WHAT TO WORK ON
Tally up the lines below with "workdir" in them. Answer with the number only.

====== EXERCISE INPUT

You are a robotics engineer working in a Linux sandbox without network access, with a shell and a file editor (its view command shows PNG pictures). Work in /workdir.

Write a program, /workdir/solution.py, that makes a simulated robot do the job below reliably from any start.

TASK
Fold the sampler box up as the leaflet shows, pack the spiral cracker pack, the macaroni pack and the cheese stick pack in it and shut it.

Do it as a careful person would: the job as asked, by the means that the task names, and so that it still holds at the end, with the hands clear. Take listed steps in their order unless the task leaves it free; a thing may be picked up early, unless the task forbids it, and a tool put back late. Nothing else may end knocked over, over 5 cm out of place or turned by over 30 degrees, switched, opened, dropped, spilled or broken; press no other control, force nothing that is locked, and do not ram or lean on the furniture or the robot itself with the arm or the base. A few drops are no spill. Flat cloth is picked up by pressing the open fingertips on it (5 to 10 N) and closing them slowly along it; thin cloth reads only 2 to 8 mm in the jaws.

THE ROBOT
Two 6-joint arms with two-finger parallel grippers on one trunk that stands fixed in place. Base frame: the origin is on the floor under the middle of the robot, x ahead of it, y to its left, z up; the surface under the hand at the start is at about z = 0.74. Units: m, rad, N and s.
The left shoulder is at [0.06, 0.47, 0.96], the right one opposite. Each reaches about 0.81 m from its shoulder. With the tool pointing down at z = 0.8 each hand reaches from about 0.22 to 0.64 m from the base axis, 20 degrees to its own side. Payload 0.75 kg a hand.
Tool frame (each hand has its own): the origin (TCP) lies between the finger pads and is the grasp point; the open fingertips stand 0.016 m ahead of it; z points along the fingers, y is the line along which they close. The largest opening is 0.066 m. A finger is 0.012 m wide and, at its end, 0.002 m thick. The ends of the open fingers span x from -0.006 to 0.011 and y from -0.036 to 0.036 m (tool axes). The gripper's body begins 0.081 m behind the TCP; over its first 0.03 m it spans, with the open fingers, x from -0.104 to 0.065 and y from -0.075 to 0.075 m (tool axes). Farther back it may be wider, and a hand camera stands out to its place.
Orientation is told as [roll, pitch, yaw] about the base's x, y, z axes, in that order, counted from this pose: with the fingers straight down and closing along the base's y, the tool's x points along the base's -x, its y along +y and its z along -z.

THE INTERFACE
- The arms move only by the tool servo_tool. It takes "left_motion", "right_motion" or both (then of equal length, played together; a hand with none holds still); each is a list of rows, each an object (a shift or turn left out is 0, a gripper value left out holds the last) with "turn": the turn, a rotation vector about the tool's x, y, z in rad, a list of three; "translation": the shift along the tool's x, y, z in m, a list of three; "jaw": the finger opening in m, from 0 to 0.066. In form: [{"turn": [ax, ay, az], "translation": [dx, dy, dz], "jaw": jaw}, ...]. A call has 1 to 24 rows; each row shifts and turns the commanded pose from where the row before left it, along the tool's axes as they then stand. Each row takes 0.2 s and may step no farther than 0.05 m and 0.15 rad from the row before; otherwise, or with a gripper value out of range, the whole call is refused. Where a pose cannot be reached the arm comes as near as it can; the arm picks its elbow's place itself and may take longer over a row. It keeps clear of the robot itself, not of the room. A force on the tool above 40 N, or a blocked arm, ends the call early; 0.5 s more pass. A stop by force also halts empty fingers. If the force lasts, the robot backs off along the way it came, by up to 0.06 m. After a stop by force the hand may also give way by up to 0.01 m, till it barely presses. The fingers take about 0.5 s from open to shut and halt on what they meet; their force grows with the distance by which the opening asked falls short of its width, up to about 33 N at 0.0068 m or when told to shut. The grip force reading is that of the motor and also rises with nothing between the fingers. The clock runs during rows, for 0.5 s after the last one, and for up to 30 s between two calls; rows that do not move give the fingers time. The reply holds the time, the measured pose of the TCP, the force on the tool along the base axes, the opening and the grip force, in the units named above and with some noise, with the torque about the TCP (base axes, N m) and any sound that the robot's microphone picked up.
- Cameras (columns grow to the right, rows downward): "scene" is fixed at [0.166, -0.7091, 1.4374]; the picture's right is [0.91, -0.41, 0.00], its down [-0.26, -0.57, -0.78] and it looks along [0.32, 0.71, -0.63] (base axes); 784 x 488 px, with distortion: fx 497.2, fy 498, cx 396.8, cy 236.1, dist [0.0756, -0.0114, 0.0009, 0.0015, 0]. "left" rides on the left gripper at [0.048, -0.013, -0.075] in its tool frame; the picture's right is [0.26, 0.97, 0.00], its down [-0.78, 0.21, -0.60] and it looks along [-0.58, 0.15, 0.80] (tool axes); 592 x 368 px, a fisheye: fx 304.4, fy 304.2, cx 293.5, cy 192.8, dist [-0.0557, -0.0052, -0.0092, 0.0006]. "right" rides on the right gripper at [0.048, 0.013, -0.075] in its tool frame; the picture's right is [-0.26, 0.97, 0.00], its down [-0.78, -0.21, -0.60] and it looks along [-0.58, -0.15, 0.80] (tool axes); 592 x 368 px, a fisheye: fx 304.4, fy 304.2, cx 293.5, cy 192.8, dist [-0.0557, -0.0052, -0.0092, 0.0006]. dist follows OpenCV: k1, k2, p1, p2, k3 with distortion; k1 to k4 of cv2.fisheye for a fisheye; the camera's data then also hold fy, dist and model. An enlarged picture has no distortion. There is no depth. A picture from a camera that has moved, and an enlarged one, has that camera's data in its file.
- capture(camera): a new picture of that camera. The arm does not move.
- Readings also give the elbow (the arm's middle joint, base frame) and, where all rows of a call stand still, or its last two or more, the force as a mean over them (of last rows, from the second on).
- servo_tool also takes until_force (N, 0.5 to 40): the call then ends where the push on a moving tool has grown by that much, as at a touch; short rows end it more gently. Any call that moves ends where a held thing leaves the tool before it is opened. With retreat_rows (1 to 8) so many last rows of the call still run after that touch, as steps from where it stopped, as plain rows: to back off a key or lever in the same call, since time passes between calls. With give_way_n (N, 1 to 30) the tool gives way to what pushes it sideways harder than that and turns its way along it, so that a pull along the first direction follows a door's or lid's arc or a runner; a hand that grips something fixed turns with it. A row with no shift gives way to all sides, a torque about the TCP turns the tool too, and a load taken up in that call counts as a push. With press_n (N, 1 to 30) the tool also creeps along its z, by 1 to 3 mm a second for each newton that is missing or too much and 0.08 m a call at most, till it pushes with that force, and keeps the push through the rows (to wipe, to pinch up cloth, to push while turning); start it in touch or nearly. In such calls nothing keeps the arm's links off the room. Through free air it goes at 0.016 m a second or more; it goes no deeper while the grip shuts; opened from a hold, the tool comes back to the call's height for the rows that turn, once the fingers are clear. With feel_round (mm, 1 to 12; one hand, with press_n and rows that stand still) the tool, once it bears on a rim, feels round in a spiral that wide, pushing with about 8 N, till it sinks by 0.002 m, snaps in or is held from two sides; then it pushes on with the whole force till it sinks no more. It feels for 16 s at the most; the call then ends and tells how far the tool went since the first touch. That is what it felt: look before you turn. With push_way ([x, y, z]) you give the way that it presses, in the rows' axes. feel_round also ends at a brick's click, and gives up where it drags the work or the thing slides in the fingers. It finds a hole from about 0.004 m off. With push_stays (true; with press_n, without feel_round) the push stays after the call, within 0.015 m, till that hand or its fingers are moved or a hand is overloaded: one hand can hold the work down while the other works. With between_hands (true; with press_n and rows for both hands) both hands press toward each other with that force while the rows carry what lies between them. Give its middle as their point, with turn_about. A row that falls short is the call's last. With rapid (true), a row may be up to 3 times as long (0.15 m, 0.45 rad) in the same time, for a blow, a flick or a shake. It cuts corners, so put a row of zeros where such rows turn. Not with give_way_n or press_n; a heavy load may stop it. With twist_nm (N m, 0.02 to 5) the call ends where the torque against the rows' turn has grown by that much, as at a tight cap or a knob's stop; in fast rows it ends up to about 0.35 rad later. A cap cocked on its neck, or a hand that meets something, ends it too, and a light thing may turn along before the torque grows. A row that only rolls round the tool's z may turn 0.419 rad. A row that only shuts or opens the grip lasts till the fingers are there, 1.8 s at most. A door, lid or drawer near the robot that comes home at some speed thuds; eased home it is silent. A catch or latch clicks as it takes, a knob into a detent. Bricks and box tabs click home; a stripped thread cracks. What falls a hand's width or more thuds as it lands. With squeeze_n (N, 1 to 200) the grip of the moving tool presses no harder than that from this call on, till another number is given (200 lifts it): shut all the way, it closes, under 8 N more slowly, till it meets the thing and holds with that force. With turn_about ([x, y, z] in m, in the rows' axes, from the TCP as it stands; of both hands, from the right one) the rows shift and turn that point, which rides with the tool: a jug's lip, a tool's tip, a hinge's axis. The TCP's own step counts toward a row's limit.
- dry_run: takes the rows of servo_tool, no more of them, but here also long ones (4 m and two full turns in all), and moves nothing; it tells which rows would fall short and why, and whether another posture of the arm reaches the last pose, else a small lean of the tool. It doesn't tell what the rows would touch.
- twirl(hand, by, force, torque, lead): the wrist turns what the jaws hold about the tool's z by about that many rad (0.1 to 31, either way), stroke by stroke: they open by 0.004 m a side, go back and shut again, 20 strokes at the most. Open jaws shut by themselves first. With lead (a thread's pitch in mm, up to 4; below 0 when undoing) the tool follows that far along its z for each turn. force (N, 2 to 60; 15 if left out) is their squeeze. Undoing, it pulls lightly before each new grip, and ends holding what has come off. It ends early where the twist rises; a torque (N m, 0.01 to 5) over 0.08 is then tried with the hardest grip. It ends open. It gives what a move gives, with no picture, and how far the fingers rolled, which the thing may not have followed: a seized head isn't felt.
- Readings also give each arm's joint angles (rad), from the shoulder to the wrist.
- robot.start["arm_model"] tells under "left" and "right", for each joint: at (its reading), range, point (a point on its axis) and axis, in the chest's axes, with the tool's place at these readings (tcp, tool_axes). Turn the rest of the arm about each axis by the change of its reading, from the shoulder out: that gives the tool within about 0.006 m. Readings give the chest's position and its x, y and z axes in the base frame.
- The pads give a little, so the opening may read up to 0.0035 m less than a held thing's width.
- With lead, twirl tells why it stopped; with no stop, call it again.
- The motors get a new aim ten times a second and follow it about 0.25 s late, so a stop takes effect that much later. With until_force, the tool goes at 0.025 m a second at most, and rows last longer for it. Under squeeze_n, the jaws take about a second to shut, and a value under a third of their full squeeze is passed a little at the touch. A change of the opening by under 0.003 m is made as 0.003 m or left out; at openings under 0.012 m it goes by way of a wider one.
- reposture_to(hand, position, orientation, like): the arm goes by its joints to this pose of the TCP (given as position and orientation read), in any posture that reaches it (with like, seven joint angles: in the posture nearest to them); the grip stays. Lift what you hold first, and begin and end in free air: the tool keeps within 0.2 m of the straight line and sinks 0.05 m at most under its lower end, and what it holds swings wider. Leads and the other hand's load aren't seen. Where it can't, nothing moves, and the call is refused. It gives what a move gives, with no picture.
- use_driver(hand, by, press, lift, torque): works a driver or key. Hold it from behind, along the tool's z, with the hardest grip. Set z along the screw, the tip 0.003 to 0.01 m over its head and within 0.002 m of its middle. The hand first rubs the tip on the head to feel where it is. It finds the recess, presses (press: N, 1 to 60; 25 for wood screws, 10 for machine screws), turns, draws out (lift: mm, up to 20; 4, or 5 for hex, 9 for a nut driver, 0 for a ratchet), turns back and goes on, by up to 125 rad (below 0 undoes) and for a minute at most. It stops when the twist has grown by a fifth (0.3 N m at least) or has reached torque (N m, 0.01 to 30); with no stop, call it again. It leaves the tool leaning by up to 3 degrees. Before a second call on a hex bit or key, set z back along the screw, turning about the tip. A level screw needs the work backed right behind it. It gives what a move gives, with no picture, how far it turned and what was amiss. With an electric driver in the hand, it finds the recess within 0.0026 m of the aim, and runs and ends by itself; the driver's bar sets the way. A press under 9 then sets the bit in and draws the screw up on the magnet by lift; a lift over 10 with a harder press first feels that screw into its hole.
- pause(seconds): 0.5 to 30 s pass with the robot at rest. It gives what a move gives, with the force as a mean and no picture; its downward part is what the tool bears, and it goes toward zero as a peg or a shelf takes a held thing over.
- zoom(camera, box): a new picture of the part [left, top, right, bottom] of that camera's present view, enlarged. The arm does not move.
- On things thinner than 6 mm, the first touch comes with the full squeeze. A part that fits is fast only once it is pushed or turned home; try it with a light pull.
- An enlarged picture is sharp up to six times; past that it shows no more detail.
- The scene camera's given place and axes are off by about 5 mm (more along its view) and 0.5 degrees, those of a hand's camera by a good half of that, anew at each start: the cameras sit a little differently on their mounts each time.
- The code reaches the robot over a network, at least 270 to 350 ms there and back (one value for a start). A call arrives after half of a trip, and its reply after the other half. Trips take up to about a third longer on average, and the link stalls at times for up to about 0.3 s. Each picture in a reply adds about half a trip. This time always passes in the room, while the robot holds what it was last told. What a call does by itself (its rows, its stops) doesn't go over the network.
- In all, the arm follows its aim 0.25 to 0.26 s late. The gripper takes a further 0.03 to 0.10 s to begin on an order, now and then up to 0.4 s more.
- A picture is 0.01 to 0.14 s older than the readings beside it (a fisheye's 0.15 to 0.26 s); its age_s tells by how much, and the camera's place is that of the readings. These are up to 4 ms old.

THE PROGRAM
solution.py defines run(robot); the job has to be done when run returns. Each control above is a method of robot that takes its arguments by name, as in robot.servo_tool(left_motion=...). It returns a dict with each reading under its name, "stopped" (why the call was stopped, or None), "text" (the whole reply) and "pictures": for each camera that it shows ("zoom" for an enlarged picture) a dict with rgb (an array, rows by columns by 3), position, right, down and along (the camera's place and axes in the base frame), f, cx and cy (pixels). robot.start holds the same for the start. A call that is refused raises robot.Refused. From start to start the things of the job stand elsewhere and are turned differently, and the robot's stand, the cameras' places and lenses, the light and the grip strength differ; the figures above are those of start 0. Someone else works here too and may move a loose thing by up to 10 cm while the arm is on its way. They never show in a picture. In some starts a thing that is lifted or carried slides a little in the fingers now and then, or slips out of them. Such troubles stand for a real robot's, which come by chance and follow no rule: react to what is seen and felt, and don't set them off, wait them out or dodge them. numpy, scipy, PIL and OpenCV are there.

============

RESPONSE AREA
2